Provided by breezermom
Categories Ham
Time 1h25m
Yield 19 cups
Number Of Ingredients 14
Steps:
- Bring collard greens and water to cover to a boil in a large Dutch Oven. Remove from heat; drain. Repeat the process if you are boiling in batches.
- Toss together the ham and hot sauce; cook in hot oil in the Dutch Oven over medium-high heat 8 to 10 minutes or until browned (while the collards are draining). Add the onion and garlic; saute until tender.
- Stir in greens, potato, and remaining ingredients. Bring to a boil. Reduce heat; simmer, stirring occasionally for 45 minutes.
POT LIKKER SOUP
Provided by Sarah Belk
Categories soups and stews, appetizer
Time 1h20m
Yield About five cups, serving four as a first course
Number Of Ingredients 9
Steps:
- Place all ingredients except the turnips and cooked bacon in large saucepan with just enough water to cover vegetables and bring to a boil. Lower heat and simmer partially covered for one hour, adding water as necessary to cover vegetables.
- Set a colander over a large saucepan and strain the soup. Discard the onion, carrot and bacon pieces and the herb bouquet. Set the greens aside. Return the liquid to a boil and add the turnips. Lower the heat and simmer until the turnips are crisp-tender, approximately 10 minutes. There should be three cups liquid; add water or reduce as necessary. Set the turnips aside.
- In a food processor, puree the reserved greens with half the cooking liquid. Return the puree to the remaining cooking liquid in the saucepan. Add cream and turnips and heat through. Ladle into bowls and sprinkle with bacon, if desired.

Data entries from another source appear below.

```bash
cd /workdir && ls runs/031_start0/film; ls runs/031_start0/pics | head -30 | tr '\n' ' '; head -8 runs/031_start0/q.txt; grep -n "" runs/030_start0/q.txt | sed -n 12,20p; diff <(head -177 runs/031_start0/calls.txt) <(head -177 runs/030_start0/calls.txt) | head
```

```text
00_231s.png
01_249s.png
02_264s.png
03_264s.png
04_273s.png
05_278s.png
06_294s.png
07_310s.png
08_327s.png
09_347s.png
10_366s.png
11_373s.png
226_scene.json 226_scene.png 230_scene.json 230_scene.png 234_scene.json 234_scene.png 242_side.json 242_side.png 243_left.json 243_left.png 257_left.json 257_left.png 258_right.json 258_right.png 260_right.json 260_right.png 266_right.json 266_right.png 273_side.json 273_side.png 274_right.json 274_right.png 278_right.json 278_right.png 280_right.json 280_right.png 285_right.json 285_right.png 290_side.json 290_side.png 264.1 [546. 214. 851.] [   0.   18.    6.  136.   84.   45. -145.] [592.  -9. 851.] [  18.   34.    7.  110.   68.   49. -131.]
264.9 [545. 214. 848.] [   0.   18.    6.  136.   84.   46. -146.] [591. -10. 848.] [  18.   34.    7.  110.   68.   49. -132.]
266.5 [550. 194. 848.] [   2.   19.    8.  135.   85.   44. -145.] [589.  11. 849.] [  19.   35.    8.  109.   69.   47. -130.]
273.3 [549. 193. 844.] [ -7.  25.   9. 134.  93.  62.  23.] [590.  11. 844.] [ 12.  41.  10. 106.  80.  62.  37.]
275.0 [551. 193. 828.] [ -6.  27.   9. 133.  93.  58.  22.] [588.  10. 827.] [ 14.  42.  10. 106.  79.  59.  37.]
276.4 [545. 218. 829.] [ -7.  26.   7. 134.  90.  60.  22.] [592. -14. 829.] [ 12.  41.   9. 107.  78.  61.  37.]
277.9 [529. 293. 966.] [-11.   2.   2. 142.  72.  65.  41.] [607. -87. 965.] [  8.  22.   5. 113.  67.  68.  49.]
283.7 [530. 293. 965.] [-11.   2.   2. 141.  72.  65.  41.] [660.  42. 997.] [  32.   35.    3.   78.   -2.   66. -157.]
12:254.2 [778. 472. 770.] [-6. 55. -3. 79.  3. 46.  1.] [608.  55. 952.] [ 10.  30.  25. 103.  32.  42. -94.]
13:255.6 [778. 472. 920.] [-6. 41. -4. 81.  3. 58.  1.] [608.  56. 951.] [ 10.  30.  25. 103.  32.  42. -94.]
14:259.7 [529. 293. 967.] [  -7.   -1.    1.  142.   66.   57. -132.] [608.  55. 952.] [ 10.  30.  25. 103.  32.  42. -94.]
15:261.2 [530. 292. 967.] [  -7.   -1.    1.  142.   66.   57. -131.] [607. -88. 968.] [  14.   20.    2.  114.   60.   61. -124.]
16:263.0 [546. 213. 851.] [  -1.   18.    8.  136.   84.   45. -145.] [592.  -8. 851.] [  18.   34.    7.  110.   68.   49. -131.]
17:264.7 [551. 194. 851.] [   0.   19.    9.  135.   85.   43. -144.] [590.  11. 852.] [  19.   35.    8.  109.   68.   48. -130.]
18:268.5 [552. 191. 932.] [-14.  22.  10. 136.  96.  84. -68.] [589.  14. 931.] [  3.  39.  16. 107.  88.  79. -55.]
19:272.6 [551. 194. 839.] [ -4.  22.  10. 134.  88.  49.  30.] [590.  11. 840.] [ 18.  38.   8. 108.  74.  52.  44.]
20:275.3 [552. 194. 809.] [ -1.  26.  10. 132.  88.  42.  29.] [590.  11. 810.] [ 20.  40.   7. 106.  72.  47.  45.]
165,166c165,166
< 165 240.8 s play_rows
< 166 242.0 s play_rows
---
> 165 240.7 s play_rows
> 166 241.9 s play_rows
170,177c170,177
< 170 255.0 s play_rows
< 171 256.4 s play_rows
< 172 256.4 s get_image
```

Nutrition Facts : @context http, Calories 372, UnsaturatedFat 12 grams, Carbohydrate 30 grams, Fat 24 grams, Fiber 8 grams, Protein 11 grams, SaturatedFat 11 grams, Sodium 518 milligrams, Sugar 12 grams, TransFat 0 grams
I'M A SOUTHERN GIRL NOW....POT LIKKER SOUP
Southern Food=Soul Food=Comfort Food...Pure and simple! If you love collard greens or any kind of fresh greens, soup, ham, and just good old fashioned southern cooking, this is for you. Even living in the interior of Alaska, I grew huge crops of greens (turnip, collards, mustard and kale) and pressure canned the the fruits and...
Provided by Sherry Blizzard
Categories Vegetable Soup
Time 35m
Number Of Ingredients 19
Steps:
- 1. Easy as pie....follow the directions above.
Tips:
- Choose the right greens: Collard greens, turnip greens, and mustard greens are all great choices for pot likker soup. Look for greens that are fresh and have a deep, dark color.
- Wash the greens thoroughly: Greens can be gritty, so it's important to wash them thoroughly before using them. Rinse the greens in several changes of cold water, and then pat them dry.
- Use a Dutch oven or large pot: Pot likker soup is a hearty soup, so you'll need a large pot to make it. A Dutch oven is ideal, but a large stockpot will also work.
- Don't overcrowd the pot: When you add the greens to the pot, don't overcrowd it. The greens will wilt as they cook, so you need to give them some room to do so.
- Cook the greens until they are tender: The greens should be cooked until they are tender, but not mushy. This usually takes about 20 minutes.
- Season the soup to taste: Once the greens are cooked, season the soup to taste with salt, pepper, and other seasonings. You can also add a bit of hot sauce or vinegar for a little extra flavor.
Conclusion:
Pot likker soup is a delicious and easy-to-make soup that is perfect for a cold winter day. It's also a great way to use up leftover ham or bacon. With a few simple ingredients and a little bit of time, you can have a pot of delicious pot likker soup on the table in no time.